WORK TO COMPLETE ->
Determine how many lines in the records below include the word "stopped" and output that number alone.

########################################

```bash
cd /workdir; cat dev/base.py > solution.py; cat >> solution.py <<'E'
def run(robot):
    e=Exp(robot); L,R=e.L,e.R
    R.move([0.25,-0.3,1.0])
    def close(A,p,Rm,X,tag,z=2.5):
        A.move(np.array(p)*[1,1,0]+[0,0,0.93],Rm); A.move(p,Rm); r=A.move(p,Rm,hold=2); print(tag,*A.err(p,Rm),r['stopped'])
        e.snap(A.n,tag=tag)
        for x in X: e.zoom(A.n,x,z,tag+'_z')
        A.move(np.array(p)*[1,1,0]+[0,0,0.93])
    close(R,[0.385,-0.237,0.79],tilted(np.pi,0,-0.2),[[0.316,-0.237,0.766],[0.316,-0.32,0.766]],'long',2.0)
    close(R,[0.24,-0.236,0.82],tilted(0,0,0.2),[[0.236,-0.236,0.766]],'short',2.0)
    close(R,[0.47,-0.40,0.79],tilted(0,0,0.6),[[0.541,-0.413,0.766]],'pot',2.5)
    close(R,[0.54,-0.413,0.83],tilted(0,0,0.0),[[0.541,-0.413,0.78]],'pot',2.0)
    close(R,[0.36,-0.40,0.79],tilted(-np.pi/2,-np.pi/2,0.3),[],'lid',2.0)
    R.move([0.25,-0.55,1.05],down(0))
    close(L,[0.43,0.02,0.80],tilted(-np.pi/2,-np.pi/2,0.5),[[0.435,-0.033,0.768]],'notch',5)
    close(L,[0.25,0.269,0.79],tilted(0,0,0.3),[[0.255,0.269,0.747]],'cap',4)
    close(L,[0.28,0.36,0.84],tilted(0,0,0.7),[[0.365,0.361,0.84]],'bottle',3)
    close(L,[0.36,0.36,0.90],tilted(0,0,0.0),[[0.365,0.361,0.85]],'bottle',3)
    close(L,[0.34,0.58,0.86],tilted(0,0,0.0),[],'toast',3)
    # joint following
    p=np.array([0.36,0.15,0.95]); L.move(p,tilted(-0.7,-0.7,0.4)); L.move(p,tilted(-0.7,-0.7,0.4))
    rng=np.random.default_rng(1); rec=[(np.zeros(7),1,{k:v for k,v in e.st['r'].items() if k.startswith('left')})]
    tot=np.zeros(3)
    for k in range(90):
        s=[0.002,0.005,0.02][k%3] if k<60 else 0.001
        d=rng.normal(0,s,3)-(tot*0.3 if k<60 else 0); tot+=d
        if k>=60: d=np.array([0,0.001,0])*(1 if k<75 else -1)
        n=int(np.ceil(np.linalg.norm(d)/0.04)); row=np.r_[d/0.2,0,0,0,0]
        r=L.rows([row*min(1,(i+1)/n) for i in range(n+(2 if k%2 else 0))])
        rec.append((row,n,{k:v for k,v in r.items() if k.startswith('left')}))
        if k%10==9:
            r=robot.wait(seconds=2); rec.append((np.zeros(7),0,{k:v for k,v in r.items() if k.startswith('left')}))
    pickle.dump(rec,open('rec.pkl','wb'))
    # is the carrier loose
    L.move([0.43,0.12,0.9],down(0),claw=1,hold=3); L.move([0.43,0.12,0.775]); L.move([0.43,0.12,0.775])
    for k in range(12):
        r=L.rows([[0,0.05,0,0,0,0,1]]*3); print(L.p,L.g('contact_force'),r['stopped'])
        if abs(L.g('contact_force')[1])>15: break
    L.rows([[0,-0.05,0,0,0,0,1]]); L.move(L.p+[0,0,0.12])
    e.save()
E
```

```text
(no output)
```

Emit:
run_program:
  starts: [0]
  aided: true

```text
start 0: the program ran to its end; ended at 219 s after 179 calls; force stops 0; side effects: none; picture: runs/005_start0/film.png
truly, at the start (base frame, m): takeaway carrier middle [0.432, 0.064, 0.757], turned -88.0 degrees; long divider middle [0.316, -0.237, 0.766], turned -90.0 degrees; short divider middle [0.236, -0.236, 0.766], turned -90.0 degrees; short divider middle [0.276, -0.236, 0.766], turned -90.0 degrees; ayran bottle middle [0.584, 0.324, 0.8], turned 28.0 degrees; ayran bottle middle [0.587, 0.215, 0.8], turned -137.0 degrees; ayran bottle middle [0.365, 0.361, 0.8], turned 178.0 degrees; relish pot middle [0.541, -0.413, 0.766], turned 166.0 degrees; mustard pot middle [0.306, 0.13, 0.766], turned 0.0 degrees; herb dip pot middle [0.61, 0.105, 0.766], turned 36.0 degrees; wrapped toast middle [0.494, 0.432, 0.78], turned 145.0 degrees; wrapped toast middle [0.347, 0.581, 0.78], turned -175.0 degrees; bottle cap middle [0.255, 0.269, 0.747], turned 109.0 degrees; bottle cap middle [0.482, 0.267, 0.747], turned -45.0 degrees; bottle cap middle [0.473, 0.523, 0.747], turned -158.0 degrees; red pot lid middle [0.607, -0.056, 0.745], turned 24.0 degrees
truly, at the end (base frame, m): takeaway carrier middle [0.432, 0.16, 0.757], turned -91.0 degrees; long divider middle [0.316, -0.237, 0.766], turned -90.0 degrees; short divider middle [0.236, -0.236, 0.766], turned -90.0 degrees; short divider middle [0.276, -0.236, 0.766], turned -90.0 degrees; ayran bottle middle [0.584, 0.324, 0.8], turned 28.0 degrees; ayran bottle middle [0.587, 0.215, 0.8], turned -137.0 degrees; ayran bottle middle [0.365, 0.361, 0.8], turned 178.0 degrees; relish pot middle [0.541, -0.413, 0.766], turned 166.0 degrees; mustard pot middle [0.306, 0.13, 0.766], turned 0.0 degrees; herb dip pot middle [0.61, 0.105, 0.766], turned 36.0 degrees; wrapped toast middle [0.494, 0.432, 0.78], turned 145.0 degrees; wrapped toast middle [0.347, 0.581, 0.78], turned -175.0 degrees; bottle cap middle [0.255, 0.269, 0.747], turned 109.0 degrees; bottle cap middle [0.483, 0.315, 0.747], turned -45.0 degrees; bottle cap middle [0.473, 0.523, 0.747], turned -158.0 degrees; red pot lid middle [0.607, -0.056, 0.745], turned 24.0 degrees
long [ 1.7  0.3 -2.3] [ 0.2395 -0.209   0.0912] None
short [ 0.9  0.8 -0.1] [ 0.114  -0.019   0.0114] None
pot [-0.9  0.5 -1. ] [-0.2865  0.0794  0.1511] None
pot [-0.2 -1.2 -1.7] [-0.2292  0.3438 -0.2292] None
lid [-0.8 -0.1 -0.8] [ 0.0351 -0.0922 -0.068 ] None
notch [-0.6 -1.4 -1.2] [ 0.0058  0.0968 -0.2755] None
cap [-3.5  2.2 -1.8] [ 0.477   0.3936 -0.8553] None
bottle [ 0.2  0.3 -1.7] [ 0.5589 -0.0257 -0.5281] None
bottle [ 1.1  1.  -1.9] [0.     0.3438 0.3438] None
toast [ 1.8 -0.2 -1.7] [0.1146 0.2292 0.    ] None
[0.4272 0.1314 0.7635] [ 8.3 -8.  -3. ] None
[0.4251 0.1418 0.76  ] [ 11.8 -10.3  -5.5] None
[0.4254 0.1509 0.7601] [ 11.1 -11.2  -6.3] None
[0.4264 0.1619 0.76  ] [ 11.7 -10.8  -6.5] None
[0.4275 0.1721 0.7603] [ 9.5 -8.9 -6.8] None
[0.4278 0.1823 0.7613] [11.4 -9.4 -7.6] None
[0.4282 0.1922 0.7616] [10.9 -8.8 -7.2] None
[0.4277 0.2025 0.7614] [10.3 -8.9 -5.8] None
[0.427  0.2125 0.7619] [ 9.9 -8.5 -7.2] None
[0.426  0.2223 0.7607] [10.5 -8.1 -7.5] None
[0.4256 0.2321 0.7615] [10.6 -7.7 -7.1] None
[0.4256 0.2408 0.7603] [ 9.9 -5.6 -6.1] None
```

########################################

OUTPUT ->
2